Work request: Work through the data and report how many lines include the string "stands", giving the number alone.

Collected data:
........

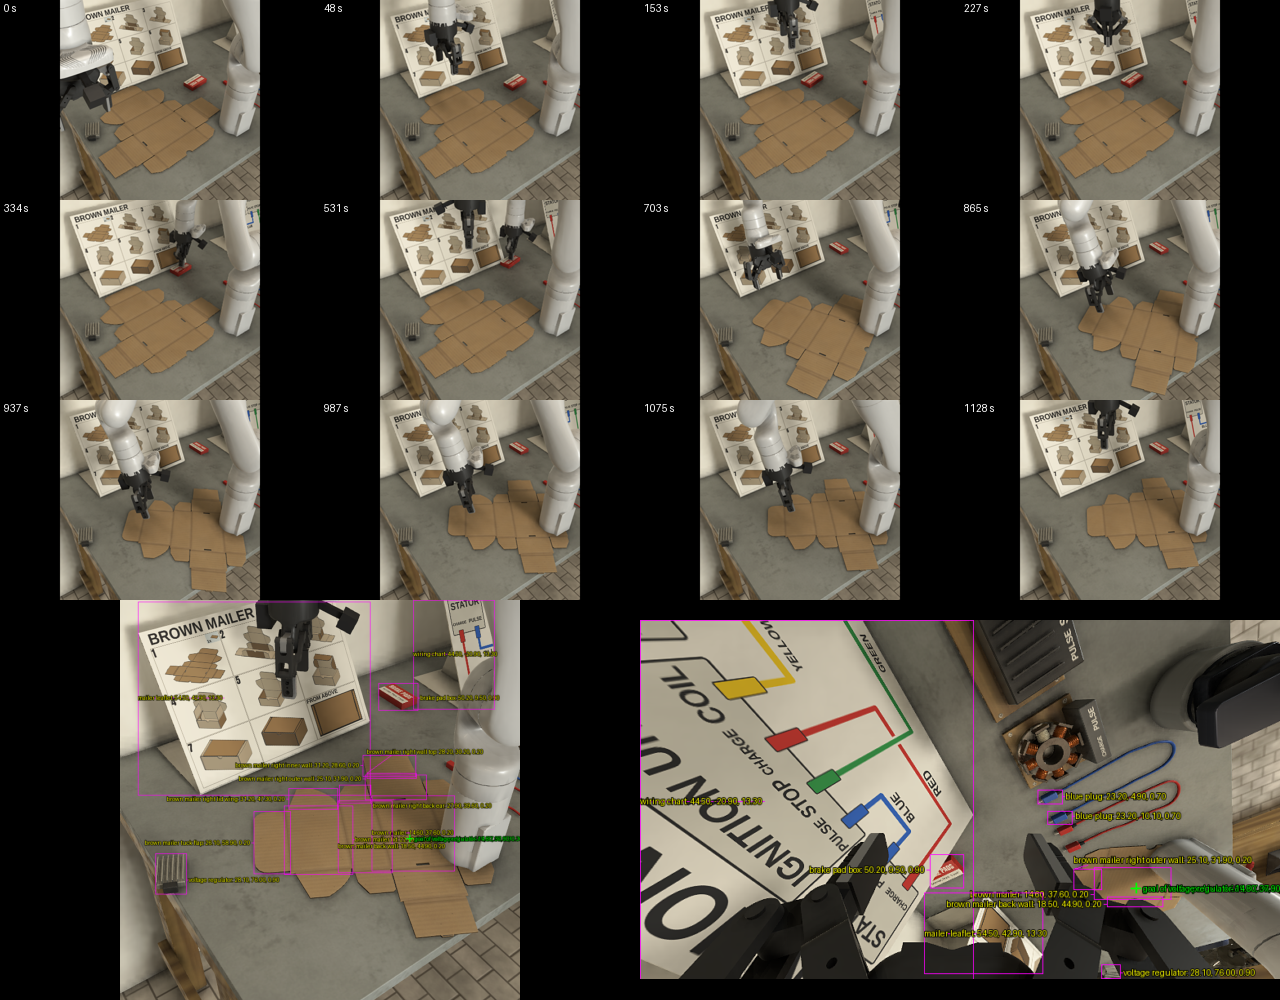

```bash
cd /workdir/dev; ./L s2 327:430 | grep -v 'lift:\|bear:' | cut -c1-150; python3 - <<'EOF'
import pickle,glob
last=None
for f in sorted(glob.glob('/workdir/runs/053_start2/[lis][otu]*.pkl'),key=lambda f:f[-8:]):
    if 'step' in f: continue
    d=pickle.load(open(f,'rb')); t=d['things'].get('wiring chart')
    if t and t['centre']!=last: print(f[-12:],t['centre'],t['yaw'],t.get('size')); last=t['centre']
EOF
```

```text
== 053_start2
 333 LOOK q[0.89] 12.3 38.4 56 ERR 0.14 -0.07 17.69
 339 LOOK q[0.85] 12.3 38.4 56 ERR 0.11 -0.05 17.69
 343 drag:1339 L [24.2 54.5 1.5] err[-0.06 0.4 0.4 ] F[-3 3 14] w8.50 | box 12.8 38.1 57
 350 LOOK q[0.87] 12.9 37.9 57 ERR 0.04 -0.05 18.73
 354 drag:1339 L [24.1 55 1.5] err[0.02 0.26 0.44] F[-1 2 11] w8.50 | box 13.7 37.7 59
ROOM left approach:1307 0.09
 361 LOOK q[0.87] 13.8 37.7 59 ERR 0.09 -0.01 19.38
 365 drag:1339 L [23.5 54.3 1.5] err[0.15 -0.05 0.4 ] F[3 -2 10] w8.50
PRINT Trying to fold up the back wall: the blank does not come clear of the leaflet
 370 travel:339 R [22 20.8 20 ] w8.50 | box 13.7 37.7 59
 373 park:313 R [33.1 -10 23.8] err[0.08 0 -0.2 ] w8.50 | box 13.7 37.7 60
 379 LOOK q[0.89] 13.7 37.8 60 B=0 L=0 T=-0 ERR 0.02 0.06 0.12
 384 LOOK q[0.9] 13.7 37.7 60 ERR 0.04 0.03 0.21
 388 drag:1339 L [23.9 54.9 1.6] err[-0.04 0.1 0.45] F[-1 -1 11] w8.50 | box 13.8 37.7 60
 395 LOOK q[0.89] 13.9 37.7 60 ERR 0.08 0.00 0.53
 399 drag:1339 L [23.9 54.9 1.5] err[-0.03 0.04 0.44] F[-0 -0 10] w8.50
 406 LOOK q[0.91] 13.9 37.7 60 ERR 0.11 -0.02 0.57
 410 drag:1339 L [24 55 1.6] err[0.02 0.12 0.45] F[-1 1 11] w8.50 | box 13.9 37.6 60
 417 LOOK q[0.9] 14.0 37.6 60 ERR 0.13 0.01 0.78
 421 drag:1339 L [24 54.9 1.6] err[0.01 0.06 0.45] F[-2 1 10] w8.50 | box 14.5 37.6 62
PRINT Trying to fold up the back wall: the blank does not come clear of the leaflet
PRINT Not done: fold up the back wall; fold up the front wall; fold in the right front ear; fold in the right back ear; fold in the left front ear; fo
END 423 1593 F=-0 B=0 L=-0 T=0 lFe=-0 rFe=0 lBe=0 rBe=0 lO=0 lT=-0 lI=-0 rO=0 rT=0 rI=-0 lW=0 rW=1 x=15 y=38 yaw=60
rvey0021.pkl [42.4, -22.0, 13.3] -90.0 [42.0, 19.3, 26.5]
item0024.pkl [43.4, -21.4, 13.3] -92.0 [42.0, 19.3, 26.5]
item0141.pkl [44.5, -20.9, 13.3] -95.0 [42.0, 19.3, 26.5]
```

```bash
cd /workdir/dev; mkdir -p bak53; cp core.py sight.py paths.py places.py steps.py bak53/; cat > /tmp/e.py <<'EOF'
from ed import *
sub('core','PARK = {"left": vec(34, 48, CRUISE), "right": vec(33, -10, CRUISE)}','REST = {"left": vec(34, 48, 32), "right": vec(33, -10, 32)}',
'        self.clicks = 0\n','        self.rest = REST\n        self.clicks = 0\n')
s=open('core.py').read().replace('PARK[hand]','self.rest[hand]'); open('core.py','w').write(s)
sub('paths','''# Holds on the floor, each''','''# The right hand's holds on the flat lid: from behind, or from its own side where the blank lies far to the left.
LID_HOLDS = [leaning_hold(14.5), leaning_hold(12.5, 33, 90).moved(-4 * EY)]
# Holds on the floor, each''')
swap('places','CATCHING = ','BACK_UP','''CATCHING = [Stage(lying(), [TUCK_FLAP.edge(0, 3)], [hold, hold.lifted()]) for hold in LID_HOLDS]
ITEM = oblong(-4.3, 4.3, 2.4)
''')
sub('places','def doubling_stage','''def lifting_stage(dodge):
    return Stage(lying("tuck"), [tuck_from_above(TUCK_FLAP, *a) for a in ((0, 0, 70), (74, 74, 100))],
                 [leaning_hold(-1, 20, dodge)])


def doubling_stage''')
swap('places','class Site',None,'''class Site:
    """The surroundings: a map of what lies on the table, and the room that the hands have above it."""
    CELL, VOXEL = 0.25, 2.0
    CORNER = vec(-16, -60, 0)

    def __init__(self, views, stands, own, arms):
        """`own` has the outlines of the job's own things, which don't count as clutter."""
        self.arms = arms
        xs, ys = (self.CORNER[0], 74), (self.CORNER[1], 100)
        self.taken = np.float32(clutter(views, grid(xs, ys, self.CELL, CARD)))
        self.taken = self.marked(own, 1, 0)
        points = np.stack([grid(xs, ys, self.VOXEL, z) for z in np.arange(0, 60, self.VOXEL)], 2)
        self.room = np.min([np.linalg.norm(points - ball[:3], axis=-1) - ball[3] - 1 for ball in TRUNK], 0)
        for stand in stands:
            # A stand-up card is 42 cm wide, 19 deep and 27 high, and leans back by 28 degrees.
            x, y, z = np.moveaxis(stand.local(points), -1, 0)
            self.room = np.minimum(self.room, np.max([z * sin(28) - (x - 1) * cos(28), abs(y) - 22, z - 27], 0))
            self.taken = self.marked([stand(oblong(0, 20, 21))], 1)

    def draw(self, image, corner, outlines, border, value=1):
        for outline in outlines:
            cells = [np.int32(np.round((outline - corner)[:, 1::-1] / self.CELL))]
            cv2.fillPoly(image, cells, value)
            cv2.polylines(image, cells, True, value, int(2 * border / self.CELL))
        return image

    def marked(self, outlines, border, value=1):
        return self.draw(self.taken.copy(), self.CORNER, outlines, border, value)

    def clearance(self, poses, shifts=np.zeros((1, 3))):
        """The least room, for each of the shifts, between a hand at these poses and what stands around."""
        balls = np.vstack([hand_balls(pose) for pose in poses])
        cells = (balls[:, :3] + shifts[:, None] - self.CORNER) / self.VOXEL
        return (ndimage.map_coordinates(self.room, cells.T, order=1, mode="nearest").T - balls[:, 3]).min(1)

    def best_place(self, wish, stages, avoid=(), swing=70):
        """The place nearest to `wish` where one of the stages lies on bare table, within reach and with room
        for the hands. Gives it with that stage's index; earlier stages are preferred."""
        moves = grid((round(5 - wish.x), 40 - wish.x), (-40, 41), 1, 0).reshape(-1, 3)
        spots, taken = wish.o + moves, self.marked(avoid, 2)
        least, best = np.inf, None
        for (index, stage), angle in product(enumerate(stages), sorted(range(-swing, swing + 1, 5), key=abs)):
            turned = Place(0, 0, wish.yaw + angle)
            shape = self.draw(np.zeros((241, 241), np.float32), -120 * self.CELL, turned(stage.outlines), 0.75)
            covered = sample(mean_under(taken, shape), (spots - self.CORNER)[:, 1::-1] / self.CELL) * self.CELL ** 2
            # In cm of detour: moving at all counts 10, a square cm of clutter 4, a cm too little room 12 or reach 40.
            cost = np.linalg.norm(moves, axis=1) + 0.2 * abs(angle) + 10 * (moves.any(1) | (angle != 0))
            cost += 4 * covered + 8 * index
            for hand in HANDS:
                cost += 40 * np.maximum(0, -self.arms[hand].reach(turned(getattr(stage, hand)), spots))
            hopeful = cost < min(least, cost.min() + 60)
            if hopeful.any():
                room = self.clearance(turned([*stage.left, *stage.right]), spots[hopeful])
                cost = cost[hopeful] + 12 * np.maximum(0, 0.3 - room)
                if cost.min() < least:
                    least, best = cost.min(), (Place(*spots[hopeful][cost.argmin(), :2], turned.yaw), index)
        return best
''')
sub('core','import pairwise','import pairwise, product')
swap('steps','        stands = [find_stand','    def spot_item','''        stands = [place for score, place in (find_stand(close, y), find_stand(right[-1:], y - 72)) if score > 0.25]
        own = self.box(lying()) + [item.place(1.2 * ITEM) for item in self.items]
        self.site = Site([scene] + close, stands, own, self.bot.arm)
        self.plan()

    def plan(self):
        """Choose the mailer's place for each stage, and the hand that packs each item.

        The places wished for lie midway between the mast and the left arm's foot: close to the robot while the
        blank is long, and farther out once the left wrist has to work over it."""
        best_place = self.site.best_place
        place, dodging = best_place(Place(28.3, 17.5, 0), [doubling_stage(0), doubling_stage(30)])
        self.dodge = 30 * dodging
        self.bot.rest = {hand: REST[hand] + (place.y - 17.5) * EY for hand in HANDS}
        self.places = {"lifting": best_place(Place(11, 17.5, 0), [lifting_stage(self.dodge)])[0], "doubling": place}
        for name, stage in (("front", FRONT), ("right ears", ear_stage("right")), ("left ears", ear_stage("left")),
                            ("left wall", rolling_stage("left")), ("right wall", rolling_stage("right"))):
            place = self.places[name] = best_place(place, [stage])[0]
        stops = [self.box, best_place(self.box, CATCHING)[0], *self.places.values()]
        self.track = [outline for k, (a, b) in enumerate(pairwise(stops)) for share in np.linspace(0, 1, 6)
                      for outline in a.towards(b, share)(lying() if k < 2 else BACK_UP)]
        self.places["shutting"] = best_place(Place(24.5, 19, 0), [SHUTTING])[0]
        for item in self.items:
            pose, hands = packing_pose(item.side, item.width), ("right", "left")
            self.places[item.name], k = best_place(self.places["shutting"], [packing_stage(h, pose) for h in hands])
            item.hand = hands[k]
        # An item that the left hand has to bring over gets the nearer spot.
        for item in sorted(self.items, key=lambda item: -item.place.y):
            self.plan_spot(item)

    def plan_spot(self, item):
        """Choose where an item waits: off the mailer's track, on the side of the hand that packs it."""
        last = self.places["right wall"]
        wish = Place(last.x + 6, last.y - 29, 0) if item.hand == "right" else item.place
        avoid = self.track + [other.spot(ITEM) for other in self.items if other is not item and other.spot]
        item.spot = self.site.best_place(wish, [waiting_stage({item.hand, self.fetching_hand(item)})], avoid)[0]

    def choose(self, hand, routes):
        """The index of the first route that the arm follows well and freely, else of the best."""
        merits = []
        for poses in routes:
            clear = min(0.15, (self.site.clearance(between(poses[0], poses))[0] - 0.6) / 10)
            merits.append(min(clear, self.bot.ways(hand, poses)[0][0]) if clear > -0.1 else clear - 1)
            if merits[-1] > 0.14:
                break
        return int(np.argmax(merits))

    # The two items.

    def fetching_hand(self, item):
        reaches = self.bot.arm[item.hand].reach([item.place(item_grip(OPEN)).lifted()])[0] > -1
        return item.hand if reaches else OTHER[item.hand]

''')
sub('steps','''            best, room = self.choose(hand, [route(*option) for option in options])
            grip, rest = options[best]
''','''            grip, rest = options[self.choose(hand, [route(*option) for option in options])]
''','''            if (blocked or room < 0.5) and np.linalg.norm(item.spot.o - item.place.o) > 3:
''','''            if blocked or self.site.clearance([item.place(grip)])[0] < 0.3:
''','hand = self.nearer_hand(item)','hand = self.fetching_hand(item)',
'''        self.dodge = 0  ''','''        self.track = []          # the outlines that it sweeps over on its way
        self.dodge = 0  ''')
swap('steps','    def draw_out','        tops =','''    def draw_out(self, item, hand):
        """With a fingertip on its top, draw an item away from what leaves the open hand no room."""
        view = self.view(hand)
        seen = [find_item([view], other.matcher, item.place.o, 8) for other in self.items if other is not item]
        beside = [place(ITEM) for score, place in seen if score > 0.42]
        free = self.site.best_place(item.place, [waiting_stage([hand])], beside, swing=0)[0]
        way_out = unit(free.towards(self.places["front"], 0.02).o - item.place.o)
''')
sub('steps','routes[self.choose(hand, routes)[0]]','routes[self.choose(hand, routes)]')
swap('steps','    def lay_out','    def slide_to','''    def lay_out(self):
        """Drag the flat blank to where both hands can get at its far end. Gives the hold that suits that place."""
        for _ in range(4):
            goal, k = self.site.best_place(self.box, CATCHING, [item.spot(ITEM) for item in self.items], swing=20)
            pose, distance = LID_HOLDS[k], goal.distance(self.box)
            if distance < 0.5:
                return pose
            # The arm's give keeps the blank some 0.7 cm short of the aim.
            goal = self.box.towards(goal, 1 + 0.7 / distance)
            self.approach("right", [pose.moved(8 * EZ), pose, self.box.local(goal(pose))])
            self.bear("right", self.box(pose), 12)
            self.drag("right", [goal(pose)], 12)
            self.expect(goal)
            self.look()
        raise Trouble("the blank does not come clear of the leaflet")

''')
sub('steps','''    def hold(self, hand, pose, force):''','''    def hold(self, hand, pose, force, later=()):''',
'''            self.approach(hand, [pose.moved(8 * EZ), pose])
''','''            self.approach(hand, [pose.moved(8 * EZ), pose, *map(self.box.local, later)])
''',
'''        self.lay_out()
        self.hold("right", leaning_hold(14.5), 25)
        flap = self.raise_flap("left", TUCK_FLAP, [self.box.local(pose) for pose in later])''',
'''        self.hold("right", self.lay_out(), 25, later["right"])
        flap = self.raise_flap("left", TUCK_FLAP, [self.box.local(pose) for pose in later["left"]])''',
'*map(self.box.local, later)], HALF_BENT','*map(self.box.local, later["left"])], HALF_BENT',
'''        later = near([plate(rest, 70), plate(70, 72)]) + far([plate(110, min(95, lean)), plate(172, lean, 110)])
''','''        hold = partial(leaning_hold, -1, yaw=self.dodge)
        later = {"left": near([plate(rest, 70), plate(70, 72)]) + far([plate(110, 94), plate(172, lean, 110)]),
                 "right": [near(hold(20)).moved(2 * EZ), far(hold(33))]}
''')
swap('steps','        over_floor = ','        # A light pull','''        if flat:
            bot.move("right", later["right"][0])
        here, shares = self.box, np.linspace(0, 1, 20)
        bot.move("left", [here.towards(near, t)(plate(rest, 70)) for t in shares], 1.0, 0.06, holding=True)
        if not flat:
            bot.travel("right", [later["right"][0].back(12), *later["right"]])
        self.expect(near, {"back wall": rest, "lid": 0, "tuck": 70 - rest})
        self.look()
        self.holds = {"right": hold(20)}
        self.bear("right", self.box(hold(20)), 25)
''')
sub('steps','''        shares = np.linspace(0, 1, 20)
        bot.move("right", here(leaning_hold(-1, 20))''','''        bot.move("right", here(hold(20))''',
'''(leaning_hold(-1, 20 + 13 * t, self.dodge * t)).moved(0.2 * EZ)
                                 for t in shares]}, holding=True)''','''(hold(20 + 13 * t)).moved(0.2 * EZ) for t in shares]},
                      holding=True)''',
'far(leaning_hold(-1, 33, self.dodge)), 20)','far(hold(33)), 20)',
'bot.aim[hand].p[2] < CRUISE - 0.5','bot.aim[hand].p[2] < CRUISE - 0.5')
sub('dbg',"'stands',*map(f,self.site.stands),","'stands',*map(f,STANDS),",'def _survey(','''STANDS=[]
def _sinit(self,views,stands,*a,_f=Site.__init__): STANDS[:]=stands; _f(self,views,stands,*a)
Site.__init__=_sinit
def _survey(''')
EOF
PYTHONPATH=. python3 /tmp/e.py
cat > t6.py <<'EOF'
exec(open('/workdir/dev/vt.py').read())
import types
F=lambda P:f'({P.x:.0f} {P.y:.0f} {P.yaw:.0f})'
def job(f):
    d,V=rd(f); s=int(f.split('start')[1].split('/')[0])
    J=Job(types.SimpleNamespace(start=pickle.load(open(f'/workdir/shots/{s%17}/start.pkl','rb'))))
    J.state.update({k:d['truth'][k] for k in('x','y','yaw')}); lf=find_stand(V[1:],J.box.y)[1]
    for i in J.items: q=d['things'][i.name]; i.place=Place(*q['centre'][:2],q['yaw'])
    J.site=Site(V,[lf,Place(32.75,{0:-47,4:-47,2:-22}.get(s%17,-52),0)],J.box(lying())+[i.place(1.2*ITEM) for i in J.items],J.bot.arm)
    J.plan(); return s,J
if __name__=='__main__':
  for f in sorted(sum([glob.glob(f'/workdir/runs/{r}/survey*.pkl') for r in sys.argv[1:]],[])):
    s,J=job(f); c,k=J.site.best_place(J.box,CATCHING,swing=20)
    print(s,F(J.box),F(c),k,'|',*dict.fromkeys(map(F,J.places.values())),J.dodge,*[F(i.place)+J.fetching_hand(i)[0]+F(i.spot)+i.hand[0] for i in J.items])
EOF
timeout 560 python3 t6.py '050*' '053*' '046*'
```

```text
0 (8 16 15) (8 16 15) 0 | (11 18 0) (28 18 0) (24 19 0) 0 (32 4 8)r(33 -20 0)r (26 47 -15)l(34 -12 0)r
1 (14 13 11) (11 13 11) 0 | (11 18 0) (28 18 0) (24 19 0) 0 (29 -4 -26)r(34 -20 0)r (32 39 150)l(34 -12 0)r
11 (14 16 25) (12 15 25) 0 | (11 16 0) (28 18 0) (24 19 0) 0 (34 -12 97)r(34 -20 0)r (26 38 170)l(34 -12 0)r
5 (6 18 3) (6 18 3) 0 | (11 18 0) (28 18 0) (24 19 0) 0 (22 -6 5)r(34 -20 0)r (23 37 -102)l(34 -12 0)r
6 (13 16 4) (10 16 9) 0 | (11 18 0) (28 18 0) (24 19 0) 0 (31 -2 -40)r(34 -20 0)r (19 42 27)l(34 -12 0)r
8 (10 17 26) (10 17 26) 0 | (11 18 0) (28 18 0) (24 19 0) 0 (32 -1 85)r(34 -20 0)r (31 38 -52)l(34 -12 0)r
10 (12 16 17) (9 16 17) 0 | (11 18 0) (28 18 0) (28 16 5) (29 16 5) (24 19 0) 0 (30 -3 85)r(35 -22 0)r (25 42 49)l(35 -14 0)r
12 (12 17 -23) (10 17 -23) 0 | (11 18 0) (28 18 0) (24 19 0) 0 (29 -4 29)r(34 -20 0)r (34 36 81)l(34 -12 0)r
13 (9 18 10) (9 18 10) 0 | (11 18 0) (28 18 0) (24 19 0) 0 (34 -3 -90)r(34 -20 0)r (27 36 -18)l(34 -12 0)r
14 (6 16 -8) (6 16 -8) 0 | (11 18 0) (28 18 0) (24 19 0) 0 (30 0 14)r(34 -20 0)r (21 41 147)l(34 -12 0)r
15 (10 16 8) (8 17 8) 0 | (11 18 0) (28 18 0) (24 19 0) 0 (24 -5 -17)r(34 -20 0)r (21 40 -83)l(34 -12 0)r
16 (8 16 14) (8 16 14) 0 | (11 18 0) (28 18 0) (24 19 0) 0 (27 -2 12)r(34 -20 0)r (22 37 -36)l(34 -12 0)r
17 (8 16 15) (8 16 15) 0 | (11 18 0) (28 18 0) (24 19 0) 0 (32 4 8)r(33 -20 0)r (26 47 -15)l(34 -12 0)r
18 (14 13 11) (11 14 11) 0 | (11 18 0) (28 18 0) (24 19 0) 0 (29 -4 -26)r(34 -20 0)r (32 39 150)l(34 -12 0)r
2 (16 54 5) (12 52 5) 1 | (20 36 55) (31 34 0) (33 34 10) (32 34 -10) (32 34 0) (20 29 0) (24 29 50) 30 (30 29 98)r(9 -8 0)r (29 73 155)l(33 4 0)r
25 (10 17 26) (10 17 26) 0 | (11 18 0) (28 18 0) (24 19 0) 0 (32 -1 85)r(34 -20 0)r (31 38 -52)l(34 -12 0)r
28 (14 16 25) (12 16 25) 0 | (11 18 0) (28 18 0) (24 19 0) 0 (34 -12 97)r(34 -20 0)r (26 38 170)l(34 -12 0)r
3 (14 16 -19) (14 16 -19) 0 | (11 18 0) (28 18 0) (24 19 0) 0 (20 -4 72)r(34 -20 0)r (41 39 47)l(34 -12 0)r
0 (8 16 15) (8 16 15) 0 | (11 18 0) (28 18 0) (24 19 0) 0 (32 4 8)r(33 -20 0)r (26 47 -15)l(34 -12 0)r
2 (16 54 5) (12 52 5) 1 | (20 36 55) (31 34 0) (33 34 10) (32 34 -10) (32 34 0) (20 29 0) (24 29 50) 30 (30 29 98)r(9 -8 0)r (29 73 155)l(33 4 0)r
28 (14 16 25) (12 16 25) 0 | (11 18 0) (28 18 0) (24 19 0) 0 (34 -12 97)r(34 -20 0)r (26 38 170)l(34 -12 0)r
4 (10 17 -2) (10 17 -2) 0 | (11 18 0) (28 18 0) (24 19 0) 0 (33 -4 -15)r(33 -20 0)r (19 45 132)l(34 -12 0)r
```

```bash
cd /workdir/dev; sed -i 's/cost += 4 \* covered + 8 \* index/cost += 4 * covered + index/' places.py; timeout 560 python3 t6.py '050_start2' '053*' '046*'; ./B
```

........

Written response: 7